Но французский посол, как и Бердяев, видит и «другую сторону», правда, толкуя ее смысл и значение по-иному, ибо, естественно, смотрит на Россию с точки зрения Запада; то, что Бердяева в большей степени восхищает (хотя отчасти и ужасает), у Палеолога вызывает почти один только «ужас»…
28 (то есть 15) февраля — еще за две недели до начала революции Палеолог записывает: «На какую ни стать точку зрения… русский представляет всегда парадоксальное явление чрезмерной покорности, соединенной с сильнейшим духом возмущения.
Мужик известен своим терпением и фатализмом, своим добродушием и пассивностью… Но вот он вдруг переходит к протесту и бунту. И тотчас его неистовство доводит его до ужасных преступлений и жестокой мести, до пароксизма преступности и дикости…
Нет излишеств, на которые не были бы способны русский мужчина или русская женщина, лишь только они решили «утвердить свою свободную личность»…
Можно отчаяться во всем. О, как я понимаю посох Ивана Грозного и дубинку Петра Великого!»[19]
Это «признание» необходимости государственного деспотизма в России, исходящее из уст французского либерала, как бы «оправдывается» в предшествующей записи Палеолога от 20 (7) февраля 1917 года: «Разумеется, эволюция является общим законом…» Но на Западе «самые быстрые и полные изменения связаны с переходными периодами, с возвратами к старому, с постепенными переходами. В России чашка весов не колеблется — она сразу получает решительное движение. Все разом рушится, все — образы, помыслы, страсти, идеи, верования, все здание»[20]. Следовательно, необходимо держать этот народ железной рукой…
Наконец, уже после февральского переворота, 20 (7) апреля 1917 года, французский посол вносит в дневник свою речь, обращенную к тем его соотечественникам, которые возлагали тогда великие надежды на революцию, будто бы ведущую Россию к преобразованию в «западном» духе: «Русская революция… может привести лишь к ужасной демагогии черни и солдатчины, к разрыву всех национальных связей, к полному развалу России. При необузданности, свойственной русскому характеру, она скоро дойдет до крайности… Вы не подозреваете огромности сил, которые теперь разнузданы…» И всего через десять дней, 30(17) апреля, Палеолог констатирует: «Анархия поднимается и разливается с неукротимой силой… В армии исчезла какая бы то ни было дисциплина… Исчисляют более чем в 1 200 000 человек количество дезертиров, рассыпавшихся по России…»[21]
Знатоки сочинений Бердяева могут напомнить, что и он после революции например, в статье «Духи русской революции», опубликованной в известном сборнике «Из глубины» (1918), — писал о «безграничной свободе» русского народа совсем иначе, чем ранее, — в сущности, примерно так же, как Палеолог.

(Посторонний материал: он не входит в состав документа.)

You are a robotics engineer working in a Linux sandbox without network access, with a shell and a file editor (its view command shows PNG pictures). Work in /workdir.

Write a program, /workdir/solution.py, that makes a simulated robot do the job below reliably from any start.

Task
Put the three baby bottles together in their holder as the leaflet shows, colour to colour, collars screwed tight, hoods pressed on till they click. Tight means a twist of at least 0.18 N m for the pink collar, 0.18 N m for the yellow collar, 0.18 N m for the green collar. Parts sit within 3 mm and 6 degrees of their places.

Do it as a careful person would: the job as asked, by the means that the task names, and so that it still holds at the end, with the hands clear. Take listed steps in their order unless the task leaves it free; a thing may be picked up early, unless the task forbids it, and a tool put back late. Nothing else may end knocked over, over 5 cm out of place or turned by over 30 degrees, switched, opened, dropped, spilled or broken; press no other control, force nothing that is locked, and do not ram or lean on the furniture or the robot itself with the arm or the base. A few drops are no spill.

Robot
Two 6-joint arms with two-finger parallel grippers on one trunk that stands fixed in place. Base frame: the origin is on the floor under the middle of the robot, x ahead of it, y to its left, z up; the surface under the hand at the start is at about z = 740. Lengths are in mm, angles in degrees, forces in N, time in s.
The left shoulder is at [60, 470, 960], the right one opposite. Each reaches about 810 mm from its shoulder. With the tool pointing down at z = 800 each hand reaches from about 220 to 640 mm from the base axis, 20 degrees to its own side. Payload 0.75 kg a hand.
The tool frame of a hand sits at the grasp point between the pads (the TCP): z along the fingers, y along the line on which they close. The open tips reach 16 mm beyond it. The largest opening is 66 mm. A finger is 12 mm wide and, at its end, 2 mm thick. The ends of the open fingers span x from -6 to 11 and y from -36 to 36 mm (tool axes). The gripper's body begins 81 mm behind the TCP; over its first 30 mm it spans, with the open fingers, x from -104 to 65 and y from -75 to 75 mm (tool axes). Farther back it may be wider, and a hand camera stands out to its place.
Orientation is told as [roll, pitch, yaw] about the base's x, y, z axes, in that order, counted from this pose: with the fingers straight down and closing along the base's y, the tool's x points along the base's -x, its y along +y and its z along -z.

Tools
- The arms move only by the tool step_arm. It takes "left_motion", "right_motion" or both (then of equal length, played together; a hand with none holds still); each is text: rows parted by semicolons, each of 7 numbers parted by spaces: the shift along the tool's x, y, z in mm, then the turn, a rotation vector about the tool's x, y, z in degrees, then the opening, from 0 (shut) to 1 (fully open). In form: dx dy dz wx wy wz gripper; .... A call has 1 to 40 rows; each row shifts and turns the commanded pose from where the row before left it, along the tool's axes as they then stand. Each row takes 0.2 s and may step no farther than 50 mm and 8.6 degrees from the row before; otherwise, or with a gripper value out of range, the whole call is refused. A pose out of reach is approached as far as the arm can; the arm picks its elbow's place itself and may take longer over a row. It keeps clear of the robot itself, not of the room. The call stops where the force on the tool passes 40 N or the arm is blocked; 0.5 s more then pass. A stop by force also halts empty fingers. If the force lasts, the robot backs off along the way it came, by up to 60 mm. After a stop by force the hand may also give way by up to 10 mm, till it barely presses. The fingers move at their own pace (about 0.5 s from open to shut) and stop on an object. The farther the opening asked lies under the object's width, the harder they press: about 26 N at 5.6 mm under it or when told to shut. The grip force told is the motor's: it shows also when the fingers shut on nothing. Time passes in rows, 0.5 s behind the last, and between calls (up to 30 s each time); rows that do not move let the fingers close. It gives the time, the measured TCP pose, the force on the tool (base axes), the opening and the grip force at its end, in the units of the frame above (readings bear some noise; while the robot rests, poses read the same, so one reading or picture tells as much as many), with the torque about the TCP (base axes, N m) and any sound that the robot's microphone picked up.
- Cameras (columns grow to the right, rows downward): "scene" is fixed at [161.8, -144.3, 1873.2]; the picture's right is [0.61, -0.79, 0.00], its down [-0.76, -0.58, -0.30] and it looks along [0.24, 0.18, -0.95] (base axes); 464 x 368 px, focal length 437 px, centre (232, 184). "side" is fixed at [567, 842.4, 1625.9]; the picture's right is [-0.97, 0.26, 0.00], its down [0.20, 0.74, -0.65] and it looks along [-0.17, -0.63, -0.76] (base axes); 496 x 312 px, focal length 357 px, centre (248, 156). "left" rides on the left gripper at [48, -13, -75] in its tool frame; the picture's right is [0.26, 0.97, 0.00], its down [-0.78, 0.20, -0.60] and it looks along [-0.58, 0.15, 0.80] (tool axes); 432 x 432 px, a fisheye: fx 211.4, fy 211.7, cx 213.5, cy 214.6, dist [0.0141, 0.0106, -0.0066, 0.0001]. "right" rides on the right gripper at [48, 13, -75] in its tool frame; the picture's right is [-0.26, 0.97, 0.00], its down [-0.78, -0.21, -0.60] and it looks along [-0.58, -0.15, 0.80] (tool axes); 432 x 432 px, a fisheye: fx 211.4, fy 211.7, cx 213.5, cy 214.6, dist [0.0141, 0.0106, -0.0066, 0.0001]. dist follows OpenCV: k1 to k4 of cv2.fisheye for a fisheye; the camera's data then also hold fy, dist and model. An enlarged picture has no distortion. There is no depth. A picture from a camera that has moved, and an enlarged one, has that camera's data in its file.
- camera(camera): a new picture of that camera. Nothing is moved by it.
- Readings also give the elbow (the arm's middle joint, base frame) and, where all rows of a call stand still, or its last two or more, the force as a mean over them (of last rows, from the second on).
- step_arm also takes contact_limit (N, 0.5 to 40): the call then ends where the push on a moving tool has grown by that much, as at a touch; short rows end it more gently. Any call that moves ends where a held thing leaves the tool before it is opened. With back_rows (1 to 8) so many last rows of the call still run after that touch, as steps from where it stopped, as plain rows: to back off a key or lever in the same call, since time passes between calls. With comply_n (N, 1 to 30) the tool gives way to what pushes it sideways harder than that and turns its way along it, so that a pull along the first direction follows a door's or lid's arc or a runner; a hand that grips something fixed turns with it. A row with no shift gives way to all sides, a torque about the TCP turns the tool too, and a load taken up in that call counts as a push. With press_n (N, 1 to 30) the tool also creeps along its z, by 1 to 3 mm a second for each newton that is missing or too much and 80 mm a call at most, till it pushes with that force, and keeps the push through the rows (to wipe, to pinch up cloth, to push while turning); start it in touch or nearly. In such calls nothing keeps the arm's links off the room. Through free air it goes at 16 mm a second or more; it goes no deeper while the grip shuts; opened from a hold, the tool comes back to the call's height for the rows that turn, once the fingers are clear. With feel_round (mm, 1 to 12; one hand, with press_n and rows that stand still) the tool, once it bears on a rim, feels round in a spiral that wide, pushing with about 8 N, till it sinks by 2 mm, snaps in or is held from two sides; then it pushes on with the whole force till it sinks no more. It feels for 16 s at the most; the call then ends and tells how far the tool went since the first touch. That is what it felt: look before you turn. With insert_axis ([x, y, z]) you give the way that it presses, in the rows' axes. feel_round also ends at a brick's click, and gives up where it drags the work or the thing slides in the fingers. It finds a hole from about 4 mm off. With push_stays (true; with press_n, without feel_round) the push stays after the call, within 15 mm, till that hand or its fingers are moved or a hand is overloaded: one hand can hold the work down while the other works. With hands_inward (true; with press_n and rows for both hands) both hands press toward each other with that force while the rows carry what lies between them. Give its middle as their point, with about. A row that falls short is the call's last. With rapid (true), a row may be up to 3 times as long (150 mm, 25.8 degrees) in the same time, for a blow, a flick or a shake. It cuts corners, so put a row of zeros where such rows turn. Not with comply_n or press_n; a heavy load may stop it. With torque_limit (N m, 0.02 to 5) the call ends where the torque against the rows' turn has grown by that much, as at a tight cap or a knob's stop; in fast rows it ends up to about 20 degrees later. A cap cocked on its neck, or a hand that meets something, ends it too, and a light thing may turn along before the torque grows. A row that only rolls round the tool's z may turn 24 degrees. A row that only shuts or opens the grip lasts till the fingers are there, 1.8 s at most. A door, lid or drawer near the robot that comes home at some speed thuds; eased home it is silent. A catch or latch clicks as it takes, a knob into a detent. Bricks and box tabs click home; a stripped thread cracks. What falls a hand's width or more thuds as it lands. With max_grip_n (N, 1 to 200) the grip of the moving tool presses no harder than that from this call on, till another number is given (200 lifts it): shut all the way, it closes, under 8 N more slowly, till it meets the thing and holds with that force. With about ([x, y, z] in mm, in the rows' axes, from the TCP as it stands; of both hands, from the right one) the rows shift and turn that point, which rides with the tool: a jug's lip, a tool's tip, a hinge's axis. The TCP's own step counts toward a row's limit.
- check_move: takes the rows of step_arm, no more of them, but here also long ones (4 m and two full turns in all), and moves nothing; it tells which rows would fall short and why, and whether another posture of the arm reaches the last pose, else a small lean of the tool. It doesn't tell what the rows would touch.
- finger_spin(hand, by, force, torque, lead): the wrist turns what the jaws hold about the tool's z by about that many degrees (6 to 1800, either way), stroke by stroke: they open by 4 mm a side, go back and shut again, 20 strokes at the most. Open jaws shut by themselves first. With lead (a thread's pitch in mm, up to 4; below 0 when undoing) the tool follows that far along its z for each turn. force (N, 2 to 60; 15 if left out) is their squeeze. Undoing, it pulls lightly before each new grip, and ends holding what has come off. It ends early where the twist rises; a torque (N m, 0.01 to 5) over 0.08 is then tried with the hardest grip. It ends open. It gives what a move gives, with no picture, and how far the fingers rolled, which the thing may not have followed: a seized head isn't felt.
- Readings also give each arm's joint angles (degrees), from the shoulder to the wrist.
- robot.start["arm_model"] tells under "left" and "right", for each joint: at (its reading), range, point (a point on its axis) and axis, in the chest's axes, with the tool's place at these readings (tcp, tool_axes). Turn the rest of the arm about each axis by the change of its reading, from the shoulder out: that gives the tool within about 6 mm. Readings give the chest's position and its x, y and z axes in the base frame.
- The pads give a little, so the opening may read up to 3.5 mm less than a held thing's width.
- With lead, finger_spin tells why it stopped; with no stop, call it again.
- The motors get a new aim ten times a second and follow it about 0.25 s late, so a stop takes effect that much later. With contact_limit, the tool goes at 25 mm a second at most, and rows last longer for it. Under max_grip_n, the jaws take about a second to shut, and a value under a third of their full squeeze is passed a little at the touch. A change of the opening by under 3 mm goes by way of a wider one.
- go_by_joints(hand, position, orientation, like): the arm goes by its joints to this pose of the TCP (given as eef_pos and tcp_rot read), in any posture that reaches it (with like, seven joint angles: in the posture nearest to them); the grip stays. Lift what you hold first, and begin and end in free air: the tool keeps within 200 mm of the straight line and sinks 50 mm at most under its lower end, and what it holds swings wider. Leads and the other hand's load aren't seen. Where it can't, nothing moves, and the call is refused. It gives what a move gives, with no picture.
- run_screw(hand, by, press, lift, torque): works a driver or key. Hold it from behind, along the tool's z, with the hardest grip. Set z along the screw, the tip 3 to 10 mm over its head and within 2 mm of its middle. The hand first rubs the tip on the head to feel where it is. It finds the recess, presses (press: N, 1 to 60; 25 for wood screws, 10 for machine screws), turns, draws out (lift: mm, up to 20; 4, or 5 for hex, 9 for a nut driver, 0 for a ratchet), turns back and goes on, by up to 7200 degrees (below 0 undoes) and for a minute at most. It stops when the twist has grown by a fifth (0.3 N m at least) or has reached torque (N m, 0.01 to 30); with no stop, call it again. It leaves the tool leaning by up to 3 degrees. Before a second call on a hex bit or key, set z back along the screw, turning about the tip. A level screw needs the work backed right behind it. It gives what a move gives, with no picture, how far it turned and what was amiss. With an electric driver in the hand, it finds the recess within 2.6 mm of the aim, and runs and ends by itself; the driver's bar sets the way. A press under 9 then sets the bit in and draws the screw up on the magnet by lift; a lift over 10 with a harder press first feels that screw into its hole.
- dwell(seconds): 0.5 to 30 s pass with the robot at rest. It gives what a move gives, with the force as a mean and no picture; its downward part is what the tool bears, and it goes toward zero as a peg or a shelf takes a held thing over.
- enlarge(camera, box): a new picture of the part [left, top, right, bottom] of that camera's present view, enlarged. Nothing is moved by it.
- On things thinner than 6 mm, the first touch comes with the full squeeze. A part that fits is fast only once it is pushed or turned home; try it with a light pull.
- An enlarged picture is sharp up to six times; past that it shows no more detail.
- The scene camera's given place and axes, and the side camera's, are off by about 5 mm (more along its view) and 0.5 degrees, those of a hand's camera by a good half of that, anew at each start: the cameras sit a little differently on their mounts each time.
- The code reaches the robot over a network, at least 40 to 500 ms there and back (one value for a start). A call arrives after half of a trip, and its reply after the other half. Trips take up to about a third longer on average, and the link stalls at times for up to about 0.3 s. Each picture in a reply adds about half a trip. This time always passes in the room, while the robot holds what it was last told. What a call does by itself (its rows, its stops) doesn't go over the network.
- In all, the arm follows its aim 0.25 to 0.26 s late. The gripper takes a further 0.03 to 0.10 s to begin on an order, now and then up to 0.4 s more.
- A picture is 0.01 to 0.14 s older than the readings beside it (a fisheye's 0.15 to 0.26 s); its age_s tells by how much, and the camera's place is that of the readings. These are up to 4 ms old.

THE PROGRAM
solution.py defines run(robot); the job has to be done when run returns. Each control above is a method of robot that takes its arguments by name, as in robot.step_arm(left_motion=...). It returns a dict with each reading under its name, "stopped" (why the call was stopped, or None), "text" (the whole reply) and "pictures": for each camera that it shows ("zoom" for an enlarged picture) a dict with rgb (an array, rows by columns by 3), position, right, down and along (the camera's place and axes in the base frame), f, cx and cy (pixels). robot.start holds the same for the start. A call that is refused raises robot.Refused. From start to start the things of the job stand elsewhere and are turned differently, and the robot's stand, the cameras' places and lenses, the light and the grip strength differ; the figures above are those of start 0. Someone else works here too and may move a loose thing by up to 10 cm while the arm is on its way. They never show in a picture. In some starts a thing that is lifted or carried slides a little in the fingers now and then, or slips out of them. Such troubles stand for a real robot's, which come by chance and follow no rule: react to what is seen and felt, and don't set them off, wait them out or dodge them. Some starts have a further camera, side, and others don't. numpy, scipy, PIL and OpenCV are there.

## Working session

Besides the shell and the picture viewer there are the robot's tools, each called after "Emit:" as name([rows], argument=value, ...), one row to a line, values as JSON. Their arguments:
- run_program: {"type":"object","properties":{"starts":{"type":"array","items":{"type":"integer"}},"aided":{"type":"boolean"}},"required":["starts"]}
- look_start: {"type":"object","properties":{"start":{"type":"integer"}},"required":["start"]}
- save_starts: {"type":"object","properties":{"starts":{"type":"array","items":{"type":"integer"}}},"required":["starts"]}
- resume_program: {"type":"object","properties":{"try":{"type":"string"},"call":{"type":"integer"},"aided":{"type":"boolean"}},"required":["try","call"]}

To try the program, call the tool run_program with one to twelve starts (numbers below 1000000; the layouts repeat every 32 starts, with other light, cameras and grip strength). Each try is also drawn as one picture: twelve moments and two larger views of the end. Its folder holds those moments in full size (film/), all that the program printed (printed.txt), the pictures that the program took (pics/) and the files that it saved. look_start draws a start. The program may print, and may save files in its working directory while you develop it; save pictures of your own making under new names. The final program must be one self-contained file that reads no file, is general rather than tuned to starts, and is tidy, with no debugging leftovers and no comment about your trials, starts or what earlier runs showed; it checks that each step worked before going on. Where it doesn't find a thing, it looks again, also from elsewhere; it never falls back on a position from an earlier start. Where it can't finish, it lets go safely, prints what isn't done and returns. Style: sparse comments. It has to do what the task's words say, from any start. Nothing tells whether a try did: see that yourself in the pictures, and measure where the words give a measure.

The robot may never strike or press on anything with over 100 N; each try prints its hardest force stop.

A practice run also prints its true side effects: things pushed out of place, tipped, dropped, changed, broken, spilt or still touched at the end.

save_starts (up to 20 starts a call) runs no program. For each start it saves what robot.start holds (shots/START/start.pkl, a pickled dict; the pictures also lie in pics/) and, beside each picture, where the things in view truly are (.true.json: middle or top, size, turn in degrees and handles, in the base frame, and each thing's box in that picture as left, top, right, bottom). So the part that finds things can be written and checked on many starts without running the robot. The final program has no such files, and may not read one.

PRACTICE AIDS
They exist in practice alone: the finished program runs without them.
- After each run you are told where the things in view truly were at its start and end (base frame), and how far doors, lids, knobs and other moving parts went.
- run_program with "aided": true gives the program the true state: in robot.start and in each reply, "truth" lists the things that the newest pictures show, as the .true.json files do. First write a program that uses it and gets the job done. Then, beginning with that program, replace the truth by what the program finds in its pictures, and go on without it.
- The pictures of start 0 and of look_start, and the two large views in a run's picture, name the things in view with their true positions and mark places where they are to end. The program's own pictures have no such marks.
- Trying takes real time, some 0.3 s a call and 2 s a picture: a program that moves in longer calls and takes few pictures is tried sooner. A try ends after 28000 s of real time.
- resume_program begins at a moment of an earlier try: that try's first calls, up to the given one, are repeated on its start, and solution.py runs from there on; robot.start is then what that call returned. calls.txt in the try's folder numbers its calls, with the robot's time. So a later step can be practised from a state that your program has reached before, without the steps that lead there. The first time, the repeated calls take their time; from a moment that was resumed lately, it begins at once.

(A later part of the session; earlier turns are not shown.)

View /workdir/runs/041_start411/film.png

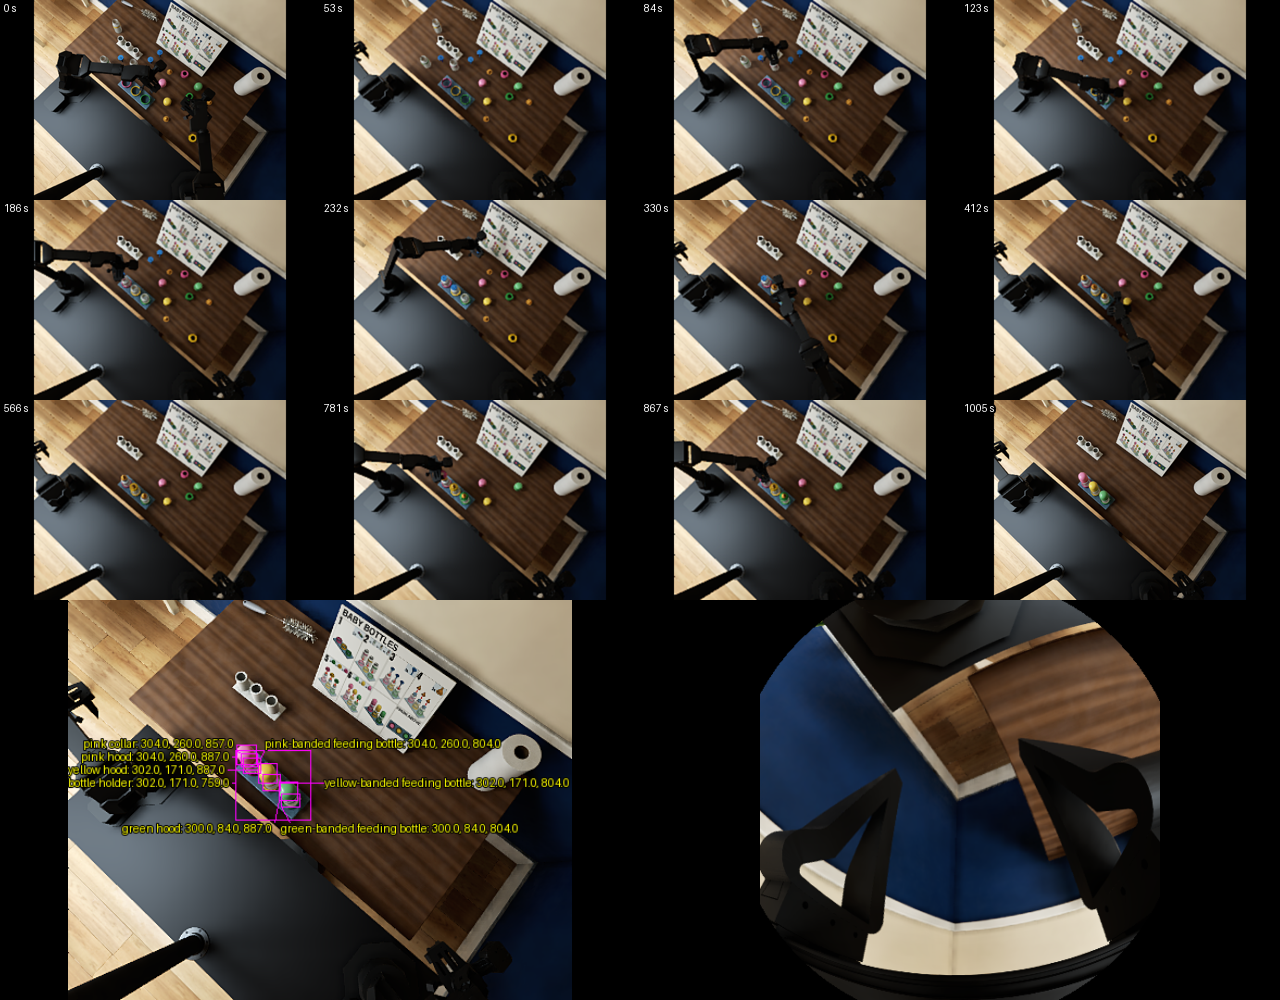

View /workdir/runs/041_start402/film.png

Да, Николай Александрович был весьма неустойчив и переменчив даже в основных своих воззрениях. Однако, подводя итоги своих размышлений после четверти века жизни в качестве эмигранта на Западе, он писал в автобиографическом «завещании» (глава «Россия и мир Запада»), по сути дела, так же, как перед 1917 годом: «…В русской природе, в русских домах, в русских людях я часто чувствовал жуткость, таинственность, чего я не чувствую в Западной Европе… Западная душа гораздо более рационализирована, упорядочена, организована… придавленная нормами цивилизации…
Когда сравниваешь русского человека с западным, то поражает его недетерминированность, нецелесообразность, отсутствие границ, раскрытость в бесконечность… Западный человек приговорен к определенному месту и профессии, имеет затверделую формацию души…»[22]
Вернемся теперь к предреволюционному бердяевскому сочинению «Душа России», где речь шла о том, что русский народ — самый свободный в духовном и бытовом плане, а в то же время «бюрократическое государство» в России развилось в нечто чудовищное. «Никакая философия истории, славянофильская или западническая, — писал Бердяев, — не разгадала еще, почему самый безгосударственный народ создал такую огромную и могущественную государственность…»[23]
И в самом деле: мысль и славянофильского, и западнического склада в силу своей односторонности как бы проходила мимо этого чрезвычайно существенного вопроса. Но на него просто и вместе с тем вполне точно ответил, например, Чаадаев, философия истории которого сложилась ранее драматического раскола русской мысли на славянофильство и западничество, хотя Петр Яковлевич был совершенно безосновательно причислен к западникам (см. обо всем этом мое сочинение «Пушкин и Чаадаев. К истории русского самосознания»[24]).